Normally, riders coming back from the Labyrinth are sluggish, half-drunk from the things they’ve seen, their senses still attuned to the dreamland. But Kendrick is a professional, one of the best, and he’s gotten accustomed to acclimating quickly. He’s on his feet before the machines can give their warning beep and he’s crossed the room before the guard has even looked up from his phone. Before the technician has come awake, Kendrick has the first guard’s gun out of his shoulder holster and is using it to kill the second guard, whose phone drops to the floor and shatters. The first guard tries to elbow him, but Kendrick steps back, faster than he looks, and shoots the guard twice, once in the back and once in the side.
If the technician hadn’t been asleep, he might have had time to run. Might have made it as far as the door of the hotel room. But as it is, by the time he’s gathered his wits enough to be afraid, Kendrick is already standing over him, his finger already squeezing the trigger. Then he walks over to McCabe and begins unplugging machines. McCabe will die on his own, given time, without the machines to keep him alive, but there will already be more men coming and neither of them has that much time. Kendrick touches his friend’s cheek, puts the gun under his chin, and pulls the trigger.
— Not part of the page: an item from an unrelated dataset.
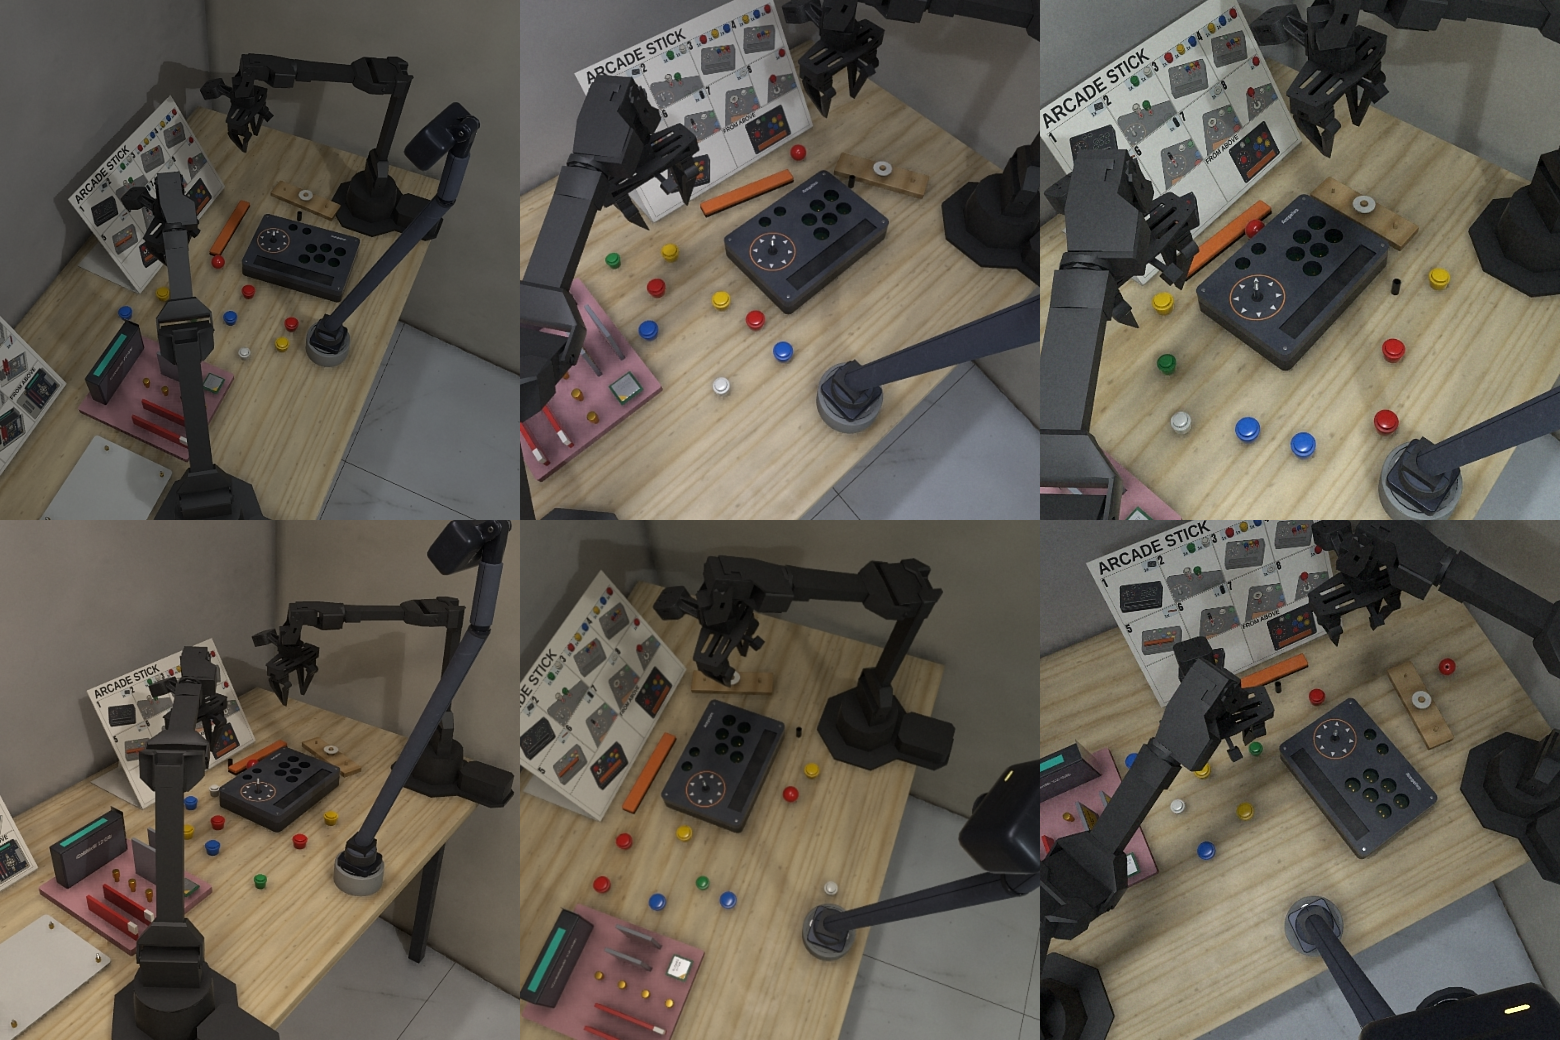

The door of the hotel room is already locked, but he pushes a chair under the handle to slow the men who’ll be coming to break it down. Then he walks over to the window and looks out and down, down all those many stories to the street below. He could do for himself the same way he did for McCabe and he will, if he has to, but he wants a few more minutes, first. He can hear the men out in the hallway, already, hear their muffled shouts and the banging on the door. It won’t be long until they’re inside. He looks down at the gun in his hand.
Three shots are enough to shatter the window and then he steps out. For a moment, he’s flying, flying as he sometimes does in his own dreams, and then he stops dreaming for good.
✻ ✻ ✻
“We’re so goddamned arrogant,” McCabe had said in that room, in the heart of the Labyrinth. “We think we’re the masters of this place, the makers of it, that it sits out here for our entertainment, our enlightenment, our edification. But we’re fools and we’re wrong. That’s the secret, Kendrick, just that.
“Look at this place. Look around. It doesn’t seem familiar, does it? This isn’t something we made with our thoughts, our wishes, our prayers. This place is a dream, of course it is; what else could it be? But it’s not our dream.” And here, he had pulled down the curtain, torn it from the wall, and Kendrick had felt himself carried to the window to look out across a vast expanse, like an alien planet, with hillocks that darted at the movement of the eyes beneath, and vistas that rose and fell with gigantic breath. He had seen the great, dreaming, cyclopean thing and he had finally understood.